Bank of International Settlements Advises Central Banks, Including in Africa, to be Wary When Outsourcing CBDC Development
According to the report, to successfully implement a CBDC, central banks must consider the objectives and use case for a CBDC (ie its core factors), engage with a wide range of internal and external stakeholders, and include a number of considerations of different factors relating to a CBDC project.
Central Banks are being advised to prepare to adequately meet the ‘far-reaching implications’ in their operations as a result of the CBDC implementation process.
In a November 2023 report, the Bank for International Settlements (BIS) highlighted new information security and operational risks to central banks stemming from implementing Central Bank Digital Currencies. The report analyses the operating, technology, third-party, and business continuity risks for the issuing central bank.
According to the report, to successfully implement a CBDC, central banks must consider the objectives and use case for a CBDC (ie its core factors), engage with a wide range of internal and external stakeholders, and include a number of considerations of difference factors relating to a CBDC project. These considerations are visualised in the report.
Countries may have a range of objectives for issuing CBDCs, including:
• Increasing financial inclusion, or more generally, broadening access to the financial system to serve the unbanked and under-banked population.
• Extending public access to safe central bank money (as opposed to private digital currencies).
• Safely meeting future needs and demands for payment services, including ensuring competition, data privacy and the integrity of the payment system.
• Reducing costs and improving access to domestic and cross-border payments.
• Contingency planning in case cash use suddenly declines or a private digital currency is widely adopted.
• Countering tax evasion and criminal uses of currency.
• Avoiding currency substitution and preparing for potential competition from other CBDCs.
• Creating a payment foundation to better support innovation (eg smart contracts, internet of things etc).

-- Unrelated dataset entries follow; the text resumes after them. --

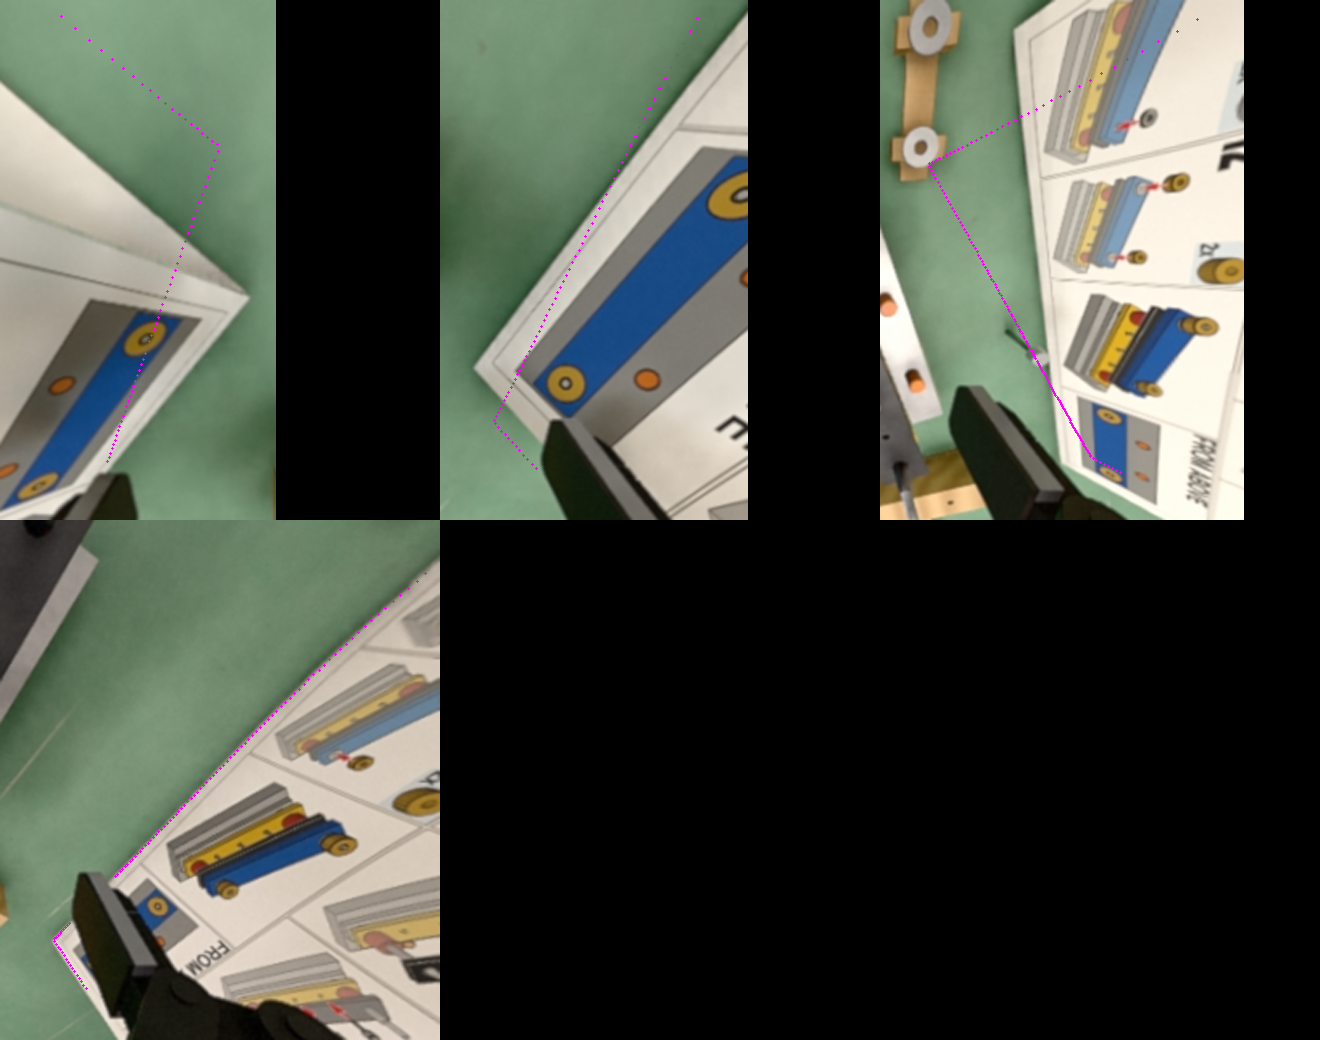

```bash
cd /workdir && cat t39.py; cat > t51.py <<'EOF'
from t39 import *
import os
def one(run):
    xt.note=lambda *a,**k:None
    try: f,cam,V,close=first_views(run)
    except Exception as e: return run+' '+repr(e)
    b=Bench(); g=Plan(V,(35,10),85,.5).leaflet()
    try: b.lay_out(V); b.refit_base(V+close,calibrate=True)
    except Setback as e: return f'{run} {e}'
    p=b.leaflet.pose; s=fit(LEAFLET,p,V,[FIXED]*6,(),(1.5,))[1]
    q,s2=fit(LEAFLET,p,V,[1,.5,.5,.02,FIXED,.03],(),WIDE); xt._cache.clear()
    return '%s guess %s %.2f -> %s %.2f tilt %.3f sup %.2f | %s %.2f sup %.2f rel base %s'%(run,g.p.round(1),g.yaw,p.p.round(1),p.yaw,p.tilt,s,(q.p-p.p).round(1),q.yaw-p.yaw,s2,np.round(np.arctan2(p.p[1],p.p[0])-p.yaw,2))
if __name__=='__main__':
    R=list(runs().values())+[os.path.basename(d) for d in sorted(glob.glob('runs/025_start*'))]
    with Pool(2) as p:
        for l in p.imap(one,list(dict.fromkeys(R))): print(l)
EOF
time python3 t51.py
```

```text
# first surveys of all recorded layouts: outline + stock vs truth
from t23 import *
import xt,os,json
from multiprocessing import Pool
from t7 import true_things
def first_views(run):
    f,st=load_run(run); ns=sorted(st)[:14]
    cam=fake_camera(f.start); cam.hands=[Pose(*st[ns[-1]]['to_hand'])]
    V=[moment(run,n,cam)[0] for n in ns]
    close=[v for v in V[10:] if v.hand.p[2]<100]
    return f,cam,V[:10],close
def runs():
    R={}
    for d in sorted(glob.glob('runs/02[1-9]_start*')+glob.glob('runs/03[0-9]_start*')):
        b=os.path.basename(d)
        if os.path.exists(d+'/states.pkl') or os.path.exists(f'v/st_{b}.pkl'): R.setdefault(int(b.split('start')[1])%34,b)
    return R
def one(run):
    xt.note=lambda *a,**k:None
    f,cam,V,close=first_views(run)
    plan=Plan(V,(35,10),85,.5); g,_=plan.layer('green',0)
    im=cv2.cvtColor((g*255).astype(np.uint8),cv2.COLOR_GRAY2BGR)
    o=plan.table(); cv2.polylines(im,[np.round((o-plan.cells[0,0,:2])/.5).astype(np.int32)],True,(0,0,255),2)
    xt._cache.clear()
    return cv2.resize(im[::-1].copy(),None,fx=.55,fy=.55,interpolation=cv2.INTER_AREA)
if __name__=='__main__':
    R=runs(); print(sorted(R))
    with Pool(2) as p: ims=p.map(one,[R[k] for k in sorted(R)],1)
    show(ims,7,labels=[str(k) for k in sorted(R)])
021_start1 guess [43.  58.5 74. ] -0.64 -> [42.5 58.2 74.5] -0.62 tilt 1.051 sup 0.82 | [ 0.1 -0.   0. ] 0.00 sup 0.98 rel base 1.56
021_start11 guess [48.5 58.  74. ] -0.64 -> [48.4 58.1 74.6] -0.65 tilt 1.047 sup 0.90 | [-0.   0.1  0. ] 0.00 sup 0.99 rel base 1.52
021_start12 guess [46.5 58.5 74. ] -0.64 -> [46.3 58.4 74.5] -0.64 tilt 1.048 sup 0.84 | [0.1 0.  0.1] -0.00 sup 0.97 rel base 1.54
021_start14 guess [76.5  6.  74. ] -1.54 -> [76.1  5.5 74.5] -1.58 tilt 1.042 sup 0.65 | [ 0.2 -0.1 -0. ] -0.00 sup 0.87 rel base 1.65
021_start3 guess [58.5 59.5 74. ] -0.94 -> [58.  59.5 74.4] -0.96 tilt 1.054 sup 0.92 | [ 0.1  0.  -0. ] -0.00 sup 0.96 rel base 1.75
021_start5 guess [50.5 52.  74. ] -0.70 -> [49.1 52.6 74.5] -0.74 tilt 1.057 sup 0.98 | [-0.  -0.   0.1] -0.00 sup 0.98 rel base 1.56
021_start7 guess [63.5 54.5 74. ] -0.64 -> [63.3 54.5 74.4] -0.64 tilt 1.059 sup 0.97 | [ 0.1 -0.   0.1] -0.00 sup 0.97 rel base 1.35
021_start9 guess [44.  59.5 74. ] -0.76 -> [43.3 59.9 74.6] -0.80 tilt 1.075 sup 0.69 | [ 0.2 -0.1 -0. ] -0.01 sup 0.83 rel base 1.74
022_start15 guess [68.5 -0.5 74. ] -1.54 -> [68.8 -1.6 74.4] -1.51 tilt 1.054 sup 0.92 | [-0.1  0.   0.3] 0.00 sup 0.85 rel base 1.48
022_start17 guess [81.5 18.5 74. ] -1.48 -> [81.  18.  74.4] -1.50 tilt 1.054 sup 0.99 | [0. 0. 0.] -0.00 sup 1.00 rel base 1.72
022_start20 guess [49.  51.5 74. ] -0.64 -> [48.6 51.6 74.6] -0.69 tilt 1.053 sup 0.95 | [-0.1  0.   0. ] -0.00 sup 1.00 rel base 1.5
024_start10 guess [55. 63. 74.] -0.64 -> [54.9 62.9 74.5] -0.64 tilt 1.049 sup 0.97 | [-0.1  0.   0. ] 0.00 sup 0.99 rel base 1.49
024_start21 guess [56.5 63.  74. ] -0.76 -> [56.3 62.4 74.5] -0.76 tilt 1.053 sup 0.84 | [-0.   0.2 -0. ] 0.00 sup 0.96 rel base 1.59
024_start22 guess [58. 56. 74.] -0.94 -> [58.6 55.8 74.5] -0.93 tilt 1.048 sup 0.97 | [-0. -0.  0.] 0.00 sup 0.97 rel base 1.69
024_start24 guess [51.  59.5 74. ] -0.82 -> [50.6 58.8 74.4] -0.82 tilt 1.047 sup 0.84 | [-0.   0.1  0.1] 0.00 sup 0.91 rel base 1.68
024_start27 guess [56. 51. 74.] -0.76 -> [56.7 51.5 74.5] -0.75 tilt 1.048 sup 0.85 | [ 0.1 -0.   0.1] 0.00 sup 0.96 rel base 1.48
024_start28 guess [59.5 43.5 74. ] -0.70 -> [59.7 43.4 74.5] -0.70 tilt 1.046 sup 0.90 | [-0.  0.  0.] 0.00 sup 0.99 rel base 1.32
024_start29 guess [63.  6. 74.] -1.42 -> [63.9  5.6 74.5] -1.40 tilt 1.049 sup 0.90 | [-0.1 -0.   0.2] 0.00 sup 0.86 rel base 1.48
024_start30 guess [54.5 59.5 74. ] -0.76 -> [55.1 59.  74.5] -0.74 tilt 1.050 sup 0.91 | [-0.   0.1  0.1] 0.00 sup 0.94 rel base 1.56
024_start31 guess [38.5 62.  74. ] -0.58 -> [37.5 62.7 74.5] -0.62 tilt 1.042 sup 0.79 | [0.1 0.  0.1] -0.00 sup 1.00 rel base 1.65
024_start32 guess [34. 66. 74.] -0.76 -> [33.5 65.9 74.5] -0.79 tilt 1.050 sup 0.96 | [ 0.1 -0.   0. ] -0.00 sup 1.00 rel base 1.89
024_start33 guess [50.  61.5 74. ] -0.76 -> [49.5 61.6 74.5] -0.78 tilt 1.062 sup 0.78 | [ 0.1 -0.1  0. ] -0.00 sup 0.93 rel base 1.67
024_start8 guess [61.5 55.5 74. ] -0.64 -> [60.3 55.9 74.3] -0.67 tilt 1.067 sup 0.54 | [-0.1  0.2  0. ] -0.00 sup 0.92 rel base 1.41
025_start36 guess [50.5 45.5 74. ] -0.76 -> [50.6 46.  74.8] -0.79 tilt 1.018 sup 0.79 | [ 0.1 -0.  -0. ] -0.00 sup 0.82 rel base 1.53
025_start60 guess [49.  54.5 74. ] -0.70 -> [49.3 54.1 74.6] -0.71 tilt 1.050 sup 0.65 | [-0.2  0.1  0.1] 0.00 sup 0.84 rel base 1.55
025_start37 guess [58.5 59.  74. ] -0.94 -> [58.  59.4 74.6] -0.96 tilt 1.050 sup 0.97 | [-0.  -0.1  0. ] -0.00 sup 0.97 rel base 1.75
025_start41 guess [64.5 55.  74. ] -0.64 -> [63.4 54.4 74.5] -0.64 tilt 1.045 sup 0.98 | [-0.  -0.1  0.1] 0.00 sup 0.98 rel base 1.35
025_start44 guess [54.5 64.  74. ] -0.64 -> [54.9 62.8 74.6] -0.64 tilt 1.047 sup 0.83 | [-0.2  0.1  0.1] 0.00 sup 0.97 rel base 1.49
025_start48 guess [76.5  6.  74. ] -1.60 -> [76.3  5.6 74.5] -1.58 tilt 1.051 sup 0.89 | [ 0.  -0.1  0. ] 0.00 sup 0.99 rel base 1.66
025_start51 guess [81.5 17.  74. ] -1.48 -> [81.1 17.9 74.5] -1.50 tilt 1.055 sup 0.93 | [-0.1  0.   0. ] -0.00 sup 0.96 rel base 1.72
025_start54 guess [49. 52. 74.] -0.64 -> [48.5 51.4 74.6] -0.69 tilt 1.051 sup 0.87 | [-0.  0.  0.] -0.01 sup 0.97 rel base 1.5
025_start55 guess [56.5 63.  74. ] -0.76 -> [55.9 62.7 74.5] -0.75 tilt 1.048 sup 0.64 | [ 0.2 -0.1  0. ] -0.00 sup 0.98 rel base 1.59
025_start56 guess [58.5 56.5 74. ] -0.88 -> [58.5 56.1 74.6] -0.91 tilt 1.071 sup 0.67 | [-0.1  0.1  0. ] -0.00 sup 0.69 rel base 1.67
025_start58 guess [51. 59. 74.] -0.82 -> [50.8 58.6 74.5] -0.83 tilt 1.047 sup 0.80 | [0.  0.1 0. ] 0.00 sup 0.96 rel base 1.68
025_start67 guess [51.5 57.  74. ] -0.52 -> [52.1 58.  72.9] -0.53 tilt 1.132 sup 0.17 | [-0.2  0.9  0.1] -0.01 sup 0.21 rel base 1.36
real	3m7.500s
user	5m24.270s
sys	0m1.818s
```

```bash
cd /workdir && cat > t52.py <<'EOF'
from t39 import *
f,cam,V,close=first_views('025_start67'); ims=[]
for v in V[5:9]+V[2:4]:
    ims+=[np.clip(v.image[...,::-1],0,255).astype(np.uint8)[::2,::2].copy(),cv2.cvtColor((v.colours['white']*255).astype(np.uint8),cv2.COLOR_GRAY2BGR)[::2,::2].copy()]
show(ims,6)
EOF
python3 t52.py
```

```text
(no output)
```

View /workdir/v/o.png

• Facilitating the distribution of central bank money and government benefits, particularly in remote areas.
For CBDCs to be a reliable means of payments, central banks also need to address, among others, the risks of interruptions or disruptions and ensure integrity and confidentiality.
“A key risk are the potential gaps in central banks’ internal capabilities and skills. While many of the CBDC-related activities could in principle be outsourced, doing so requires adequate capacity to select and supervise vendors.”
The report said banks should perform careful and realistic assessments about this, including concerning their ability to develop the required skills internally, ahead of a potential decision to outsource functionalities to third parties.
“The evaluation should also assess the risks of outsourcing (eg technology lock-in or vendor risks). Supervision capabilities should also be in place to ensure appropriate due diligence for CBDC processes.”
While the report was developed following interviews with Central Bankers in the Americas, the implications ring true for African Central Banks as well.
Here some of the leading CBDC projects that are being developed by third-party organizations:
- The Central Bank of Nigeria partnered with Bitt, the financial technology firm behind Dcash as the technology provider of Nigeria’s eNaira CBDC.
- At the same time, another major third party in CBDC activities across the continent is Giesecke + Devrient which is working with the Central Banks in Ghana and Eswatini.
According to the Bank for International Settlements report, the risks posed by a CBDC will be tied to design choices as well as external factors. Adopting a risk management approach throughout its lifecycle can help to reduce undesirable outcomes, including governance issues, and support a more robust decision-making process for a CBDC.
Issuing a CBDC will have major implications for the business model of central banks and the risks they face, and it will modify their risk profiles.
“Given the major implications of issuing a CBDC, this should not be considered to be a technological project but rather a fundamental change in the way that the central bank operates,” says the BIS report.